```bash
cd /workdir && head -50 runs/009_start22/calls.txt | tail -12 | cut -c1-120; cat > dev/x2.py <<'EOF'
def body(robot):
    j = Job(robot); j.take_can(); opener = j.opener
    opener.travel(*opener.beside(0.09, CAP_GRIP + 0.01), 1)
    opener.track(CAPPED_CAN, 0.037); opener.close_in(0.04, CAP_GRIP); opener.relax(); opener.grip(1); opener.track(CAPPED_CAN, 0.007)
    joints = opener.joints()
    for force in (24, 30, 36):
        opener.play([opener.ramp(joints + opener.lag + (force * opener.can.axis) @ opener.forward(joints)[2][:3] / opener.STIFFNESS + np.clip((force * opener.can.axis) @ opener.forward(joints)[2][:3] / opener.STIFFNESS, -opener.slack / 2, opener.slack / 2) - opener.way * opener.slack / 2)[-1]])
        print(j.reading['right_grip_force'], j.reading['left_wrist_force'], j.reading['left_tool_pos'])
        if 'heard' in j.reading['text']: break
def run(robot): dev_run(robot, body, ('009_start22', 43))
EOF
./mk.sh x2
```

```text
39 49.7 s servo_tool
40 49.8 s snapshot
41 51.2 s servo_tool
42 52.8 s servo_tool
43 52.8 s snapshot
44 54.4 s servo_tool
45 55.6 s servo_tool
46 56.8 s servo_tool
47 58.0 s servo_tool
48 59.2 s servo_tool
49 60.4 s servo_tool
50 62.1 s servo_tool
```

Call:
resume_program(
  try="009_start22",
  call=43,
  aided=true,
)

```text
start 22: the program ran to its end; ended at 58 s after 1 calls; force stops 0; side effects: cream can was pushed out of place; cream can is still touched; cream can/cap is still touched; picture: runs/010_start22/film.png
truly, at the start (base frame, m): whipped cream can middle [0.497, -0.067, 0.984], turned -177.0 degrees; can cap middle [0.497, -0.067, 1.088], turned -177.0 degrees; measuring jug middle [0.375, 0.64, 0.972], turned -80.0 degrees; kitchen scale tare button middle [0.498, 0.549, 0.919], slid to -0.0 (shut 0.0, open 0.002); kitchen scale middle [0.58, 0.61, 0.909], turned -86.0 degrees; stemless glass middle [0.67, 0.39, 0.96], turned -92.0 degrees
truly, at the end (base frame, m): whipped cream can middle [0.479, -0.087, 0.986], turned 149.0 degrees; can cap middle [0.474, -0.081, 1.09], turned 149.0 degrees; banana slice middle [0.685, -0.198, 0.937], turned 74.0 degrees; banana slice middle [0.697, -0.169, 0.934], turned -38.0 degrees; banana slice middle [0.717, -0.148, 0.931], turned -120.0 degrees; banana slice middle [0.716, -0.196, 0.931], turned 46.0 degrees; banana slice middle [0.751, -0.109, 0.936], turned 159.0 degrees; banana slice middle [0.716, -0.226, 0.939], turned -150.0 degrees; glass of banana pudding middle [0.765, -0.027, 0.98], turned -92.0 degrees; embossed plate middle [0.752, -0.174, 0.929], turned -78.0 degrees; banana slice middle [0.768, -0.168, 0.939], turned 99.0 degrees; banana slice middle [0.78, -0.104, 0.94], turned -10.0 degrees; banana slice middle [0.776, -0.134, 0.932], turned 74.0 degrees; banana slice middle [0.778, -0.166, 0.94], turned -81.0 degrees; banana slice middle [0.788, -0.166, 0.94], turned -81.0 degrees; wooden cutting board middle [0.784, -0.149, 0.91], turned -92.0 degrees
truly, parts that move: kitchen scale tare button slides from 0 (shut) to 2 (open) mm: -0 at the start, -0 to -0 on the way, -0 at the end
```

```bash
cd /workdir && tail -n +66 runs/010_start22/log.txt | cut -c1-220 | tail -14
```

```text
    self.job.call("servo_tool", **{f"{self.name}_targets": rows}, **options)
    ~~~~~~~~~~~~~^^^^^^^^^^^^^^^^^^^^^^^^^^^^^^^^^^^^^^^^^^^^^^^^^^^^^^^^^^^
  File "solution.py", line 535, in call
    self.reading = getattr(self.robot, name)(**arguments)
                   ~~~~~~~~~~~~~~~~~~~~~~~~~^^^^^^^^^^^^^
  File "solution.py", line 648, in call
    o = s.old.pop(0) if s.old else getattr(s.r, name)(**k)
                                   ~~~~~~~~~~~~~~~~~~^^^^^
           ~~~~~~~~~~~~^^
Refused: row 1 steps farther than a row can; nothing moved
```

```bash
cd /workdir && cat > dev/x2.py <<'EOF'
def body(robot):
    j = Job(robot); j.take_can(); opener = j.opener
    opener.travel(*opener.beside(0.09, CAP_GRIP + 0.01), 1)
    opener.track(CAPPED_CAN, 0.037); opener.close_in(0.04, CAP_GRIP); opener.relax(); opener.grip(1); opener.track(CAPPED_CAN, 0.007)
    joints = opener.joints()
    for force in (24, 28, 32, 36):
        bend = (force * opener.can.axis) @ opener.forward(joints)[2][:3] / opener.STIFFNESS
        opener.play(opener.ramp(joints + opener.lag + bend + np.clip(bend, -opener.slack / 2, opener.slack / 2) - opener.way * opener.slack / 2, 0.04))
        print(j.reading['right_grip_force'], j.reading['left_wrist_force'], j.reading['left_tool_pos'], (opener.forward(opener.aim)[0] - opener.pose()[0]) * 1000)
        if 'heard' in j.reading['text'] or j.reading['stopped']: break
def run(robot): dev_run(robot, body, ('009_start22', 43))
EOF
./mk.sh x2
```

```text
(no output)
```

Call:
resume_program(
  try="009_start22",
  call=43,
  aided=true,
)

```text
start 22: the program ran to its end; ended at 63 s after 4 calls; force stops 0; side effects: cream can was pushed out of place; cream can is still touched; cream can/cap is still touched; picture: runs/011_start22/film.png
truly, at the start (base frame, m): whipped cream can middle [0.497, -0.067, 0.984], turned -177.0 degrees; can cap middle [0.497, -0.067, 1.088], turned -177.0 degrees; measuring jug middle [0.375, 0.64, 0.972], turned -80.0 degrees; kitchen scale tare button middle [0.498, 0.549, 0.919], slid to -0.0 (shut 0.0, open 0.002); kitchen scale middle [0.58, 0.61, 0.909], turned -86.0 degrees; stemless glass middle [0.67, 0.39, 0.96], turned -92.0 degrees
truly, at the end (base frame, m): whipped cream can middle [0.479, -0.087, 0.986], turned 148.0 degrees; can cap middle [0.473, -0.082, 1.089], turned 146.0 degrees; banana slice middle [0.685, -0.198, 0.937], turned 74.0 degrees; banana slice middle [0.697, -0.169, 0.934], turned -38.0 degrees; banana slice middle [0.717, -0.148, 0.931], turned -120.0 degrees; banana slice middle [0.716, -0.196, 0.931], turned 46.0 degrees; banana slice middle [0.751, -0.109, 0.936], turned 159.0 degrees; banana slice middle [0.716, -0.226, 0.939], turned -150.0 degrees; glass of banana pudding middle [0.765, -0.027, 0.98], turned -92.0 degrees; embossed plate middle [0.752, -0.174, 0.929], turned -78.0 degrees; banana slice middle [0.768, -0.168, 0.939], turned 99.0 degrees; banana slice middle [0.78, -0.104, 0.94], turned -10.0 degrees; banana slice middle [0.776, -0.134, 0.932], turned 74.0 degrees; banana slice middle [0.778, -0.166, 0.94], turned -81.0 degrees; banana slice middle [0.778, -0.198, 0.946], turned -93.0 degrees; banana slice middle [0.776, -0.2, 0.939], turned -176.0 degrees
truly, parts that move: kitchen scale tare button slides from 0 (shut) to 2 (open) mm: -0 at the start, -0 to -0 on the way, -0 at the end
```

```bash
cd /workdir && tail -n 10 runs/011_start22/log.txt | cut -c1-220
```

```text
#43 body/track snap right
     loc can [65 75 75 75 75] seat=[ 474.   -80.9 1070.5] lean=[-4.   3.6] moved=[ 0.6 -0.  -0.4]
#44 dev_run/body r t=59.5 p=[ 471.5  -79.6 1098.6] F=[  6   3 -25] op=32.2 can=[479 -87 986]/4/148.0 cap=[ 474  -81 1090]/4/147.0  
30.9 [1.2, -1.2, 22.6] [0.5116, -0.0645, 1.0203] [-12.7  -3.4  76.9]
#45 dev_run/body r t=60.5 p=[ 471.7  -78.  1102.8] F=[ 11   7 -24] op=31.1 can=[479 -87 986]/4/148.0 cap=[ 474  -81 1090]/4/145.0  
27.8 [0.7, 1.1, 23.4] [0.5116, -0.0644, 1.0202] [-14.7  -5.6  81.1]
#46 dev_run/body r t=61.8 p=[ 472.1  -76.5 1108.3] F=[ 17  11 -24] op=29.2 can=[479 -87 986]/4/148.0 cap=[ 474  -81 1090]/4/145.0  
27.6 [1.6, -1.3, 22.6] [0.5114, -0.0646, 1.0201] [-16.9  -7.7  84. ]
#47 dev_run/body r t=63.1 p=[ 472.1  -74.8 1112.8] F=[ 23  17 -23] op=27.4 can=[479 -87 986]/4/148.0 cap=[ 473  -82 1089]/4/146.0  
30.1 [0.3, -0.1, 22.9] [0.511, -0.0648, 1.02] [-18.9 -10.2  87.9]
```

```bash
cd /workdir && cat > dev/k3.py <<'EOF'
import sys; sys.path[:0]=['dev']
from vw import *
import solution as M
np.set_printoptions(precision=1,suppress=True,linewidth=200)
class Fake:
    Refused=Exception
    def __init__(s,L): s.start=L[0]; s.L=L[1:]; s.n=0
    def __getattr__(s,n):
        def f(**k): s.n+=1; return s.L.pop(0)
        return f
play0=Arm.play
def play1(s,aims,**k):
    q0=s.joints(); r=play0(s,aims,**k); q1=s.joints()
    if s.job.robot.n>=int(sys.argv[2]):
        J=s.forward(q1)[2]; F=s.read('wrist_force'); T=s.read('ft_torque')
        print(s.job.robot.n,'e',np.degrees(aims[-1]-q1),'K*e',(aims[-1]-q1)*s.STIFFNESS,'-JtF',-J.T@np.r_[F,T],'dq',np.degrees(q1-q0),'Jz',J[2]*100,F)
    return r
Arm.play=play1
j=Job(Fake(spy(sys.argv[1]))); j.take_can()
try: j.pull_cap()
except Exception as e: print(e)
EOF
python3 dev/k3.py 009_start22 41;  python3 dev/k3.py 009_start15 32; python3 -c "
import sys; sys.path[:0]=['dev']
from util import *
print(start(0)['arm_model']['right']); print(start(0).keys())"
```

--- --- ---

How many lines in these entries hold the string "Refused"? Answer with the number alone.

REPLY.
2